Chiamò al cellulare la figlia. Il telefono si limitava a suonare. Cominciò a piangere. Spense la radio e con calma scese dall’auto. Con una ventata di rabbia feroce richiuse la portiera. Attraversò la strada e si affacciò sul lago.

Chiamò di nuovo la figlia, seduta sul guard-rail. Occupato? Dava occupato? Sì, mio Dio, è occupato, sta parlando, è viva. Attese e la pioggia, ora, non la sentiva nemmeno. L’ansia le rubava il respiro, il cuore a mille, le mani gelate. Faticò a schiacciare il solo tasto che le serviva per mettersi in contatto con lei. Solo la mitragliata dei tututututu…Provò, riprovò…ancora silenzio.

Si mise seduta nel fango, la schiena appoggiata al guard-rail. Passavano le auto alla svelta, solo una rallentò e ripartì senza il coraggio di fermarsi, di scendere, di chiedere. Ma Elisabeth aveva solo bisogno di sua figlia.

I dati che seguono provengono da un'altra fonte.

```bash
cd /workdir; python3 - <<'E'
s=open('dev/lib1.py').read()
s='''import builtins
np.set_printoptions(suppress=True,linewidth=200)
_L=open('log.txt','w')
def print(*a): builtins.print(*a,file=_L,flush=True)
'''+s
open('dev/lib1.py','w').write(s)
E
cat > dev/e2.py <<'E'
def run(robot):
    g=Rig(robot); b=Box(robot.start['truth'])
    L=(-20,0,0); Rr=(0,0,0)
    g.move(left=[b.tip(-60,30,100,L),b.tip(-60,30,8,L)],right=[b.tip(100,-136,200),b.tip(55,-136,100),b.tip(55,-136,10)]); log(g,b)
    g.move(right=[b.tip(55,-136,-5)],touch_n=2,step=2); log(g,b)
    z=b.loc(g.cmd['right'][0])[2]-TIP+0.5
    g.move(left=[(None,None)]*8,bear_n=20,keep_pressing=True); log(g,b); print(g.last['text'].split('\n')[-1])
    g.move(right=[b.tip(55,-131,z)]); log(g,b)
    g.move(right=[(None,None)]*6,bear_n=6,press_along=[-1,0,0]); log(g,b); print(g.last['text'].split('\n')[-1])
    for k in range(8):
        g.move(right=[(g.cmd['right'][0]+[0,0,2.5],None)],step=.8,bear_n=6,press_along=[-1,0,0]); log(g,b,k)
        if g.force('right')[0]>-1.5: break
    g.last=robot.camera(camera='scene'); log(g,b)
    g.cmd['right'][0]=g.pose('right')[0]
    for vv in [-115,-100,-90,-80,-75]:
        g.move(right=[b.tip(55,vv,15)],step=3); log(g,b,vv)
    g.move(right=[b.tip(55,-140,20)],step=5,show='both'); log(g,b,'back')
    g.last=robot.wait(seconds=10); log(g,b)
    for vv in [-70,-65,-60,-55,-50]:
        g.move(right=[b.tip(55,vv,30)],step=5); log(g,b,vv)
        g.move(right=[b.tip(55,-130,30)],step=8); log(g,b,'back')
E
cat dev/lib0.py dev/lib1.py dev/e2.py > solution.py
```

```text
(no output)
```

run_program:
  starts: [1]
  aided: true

Il dolore la annichiliva. E pensare che Judith non era certo la ragazza che rispondeva alle chiamate dei genitori. Ma sua madre, disperata, la vedeva già morta. Eppure continuò Elisabeth a schiacciare quel tasto, a ripassare la vita di Judith, la loro vita insieme: il bene e il male, il bello e il brutto, gli abbracci, i baci, l’odio e i litigi. Sarebbe stato tutto nuovo ora, incredibilmente affascinante. Bastava un cenno di voce dentro quel cellulare.

Se la strinse addosso con il pensiero. Chiuse gli occhi e baciò quel fantasma. Poi provò ancora e ancora e ancora a chiamarla, più a sud, dove l’Adige alza la voce e pretende di essere fiume.